IL-1 is a proinflammatory cytokine involved in skin homeostasis. In the skin, it is mainly expressed in keratinocytes [3], but it can also be found in melanocytes, Langerhans cells, and Merkel cells. Two agonist isoforms encoded by genes located at different loci on chromosome 2 target the IL-1 receptor: IL-1α and IL-1β [4]. These are secreted in the endoplasmic reticulum independently of the Golgi apparatus after inflammasome activation [5]. The precursor of IL-1α, pro-IL-1α, is biologically active, is expressed more with inflammation, and can reside in the cytoplasm, nucleus, or membrane of a producer cell. The precursor of IL-1β, pro-IL-1β, is biologically inactive until processed by intracellular caspase-1 in inflammasomes or by extracellular neutrophilic proteases such as elastase, chymase, granzyme A, cathepsin G, and proteinase [6]. IL-1 has two receptors: IL-1RI and IL-1RII. Signal transduction caused by IL-1 occurs exclusively through IL-1RI. IL-1α, IL-1β, and extracellular pro-IL-1α inhibit IL-1RI with the same affinity. Signal transduction is initiated by IRAK activation, which in turn activates transcription factors such as nuclear factor kappa B (NF-κB), c-Jun N-terminal kinase, and p38 mitogen-activated protein kinase (JNK-MAPK) signaling [7]. There are natural inhibitors of excessive inflammatory responses such as IL-1Ra and IL-1RII. IL-1Ra acts as a competitive inhibitor of IL-1α and IL-1β and exists in two isoforms: the soluble glycosylated extracellular isoform (sIL-1Ra), which is predominantly produced by activated macrophages and monocytes, and the nonglycosylated intracellular isoform (icIL-1Ra), which is produced mainly by Kupffer cells [8]. The nonglycosylated isoform regulates intracellular IL-1-dependent responses. IL-1RII functions as a decoy receptor since it lacks a Toll/IL-1R (TIR) domain [9].

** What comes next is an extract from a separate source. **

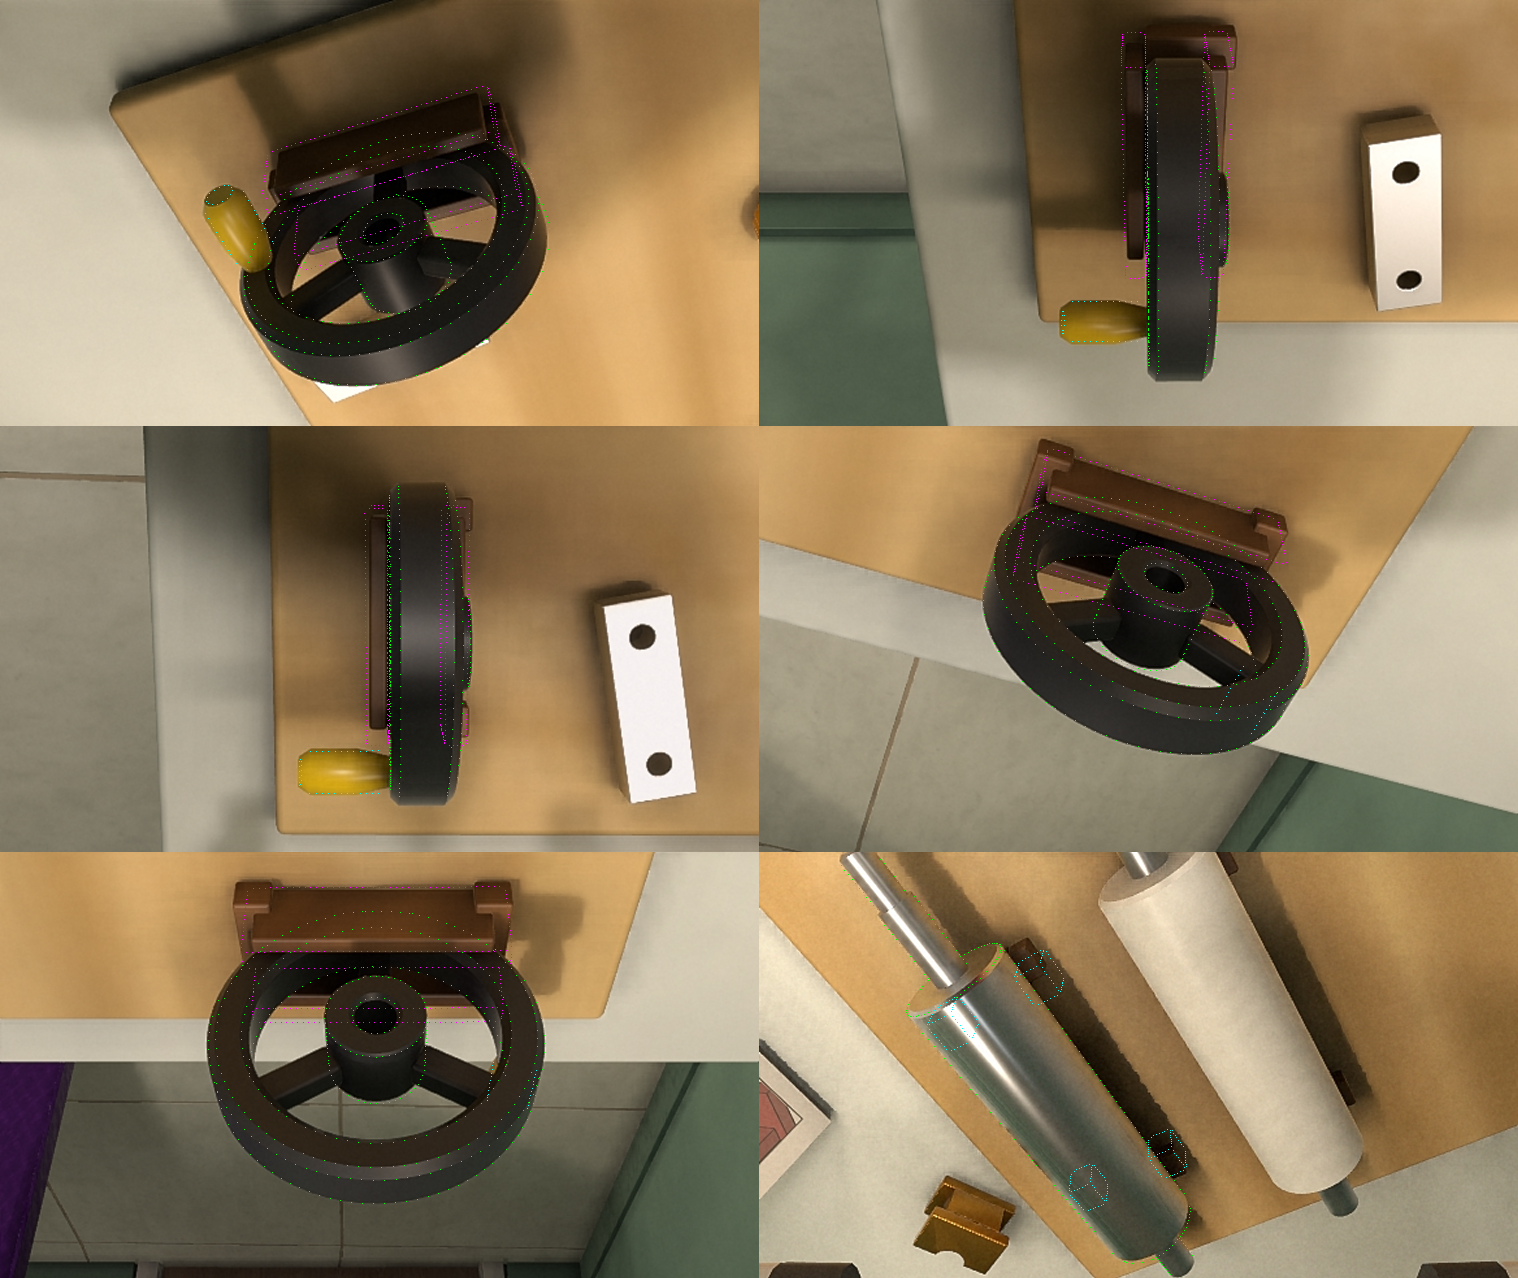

With respect to their biological functions, IL-1 isoforms are generally active during stress responses, inflammation onset, and immune response activation, and they partake in gene expression regulation. They also intervene in carcinogenesis and tumor progression by regulating angiogenesis. These functions can be performed selectively by one isoform alone or can be initiated by one isoform and perpetuated by another, exerting effects at the local (IL-1α) or systemic (IL-1β) level [10]. The regulation of IL-1 can be affected by different factors, both genetic and acquired. Genetic factors include mutations such as IL-1β 511 (CT) polymorphism, IL-1α-889 (C → T) polymorphism, and melanocortin 1 receptor (MC1R) gene polymorphism. These can result in differences in immune response or susceptibility to different diseases. Alternatively, ultraviolet radiation A and B, human papillomavirus infection, skin barrier integrity alteration, and exposure to certain chemicals have been found to be related to dysregulation of the IL-1 pathway [4].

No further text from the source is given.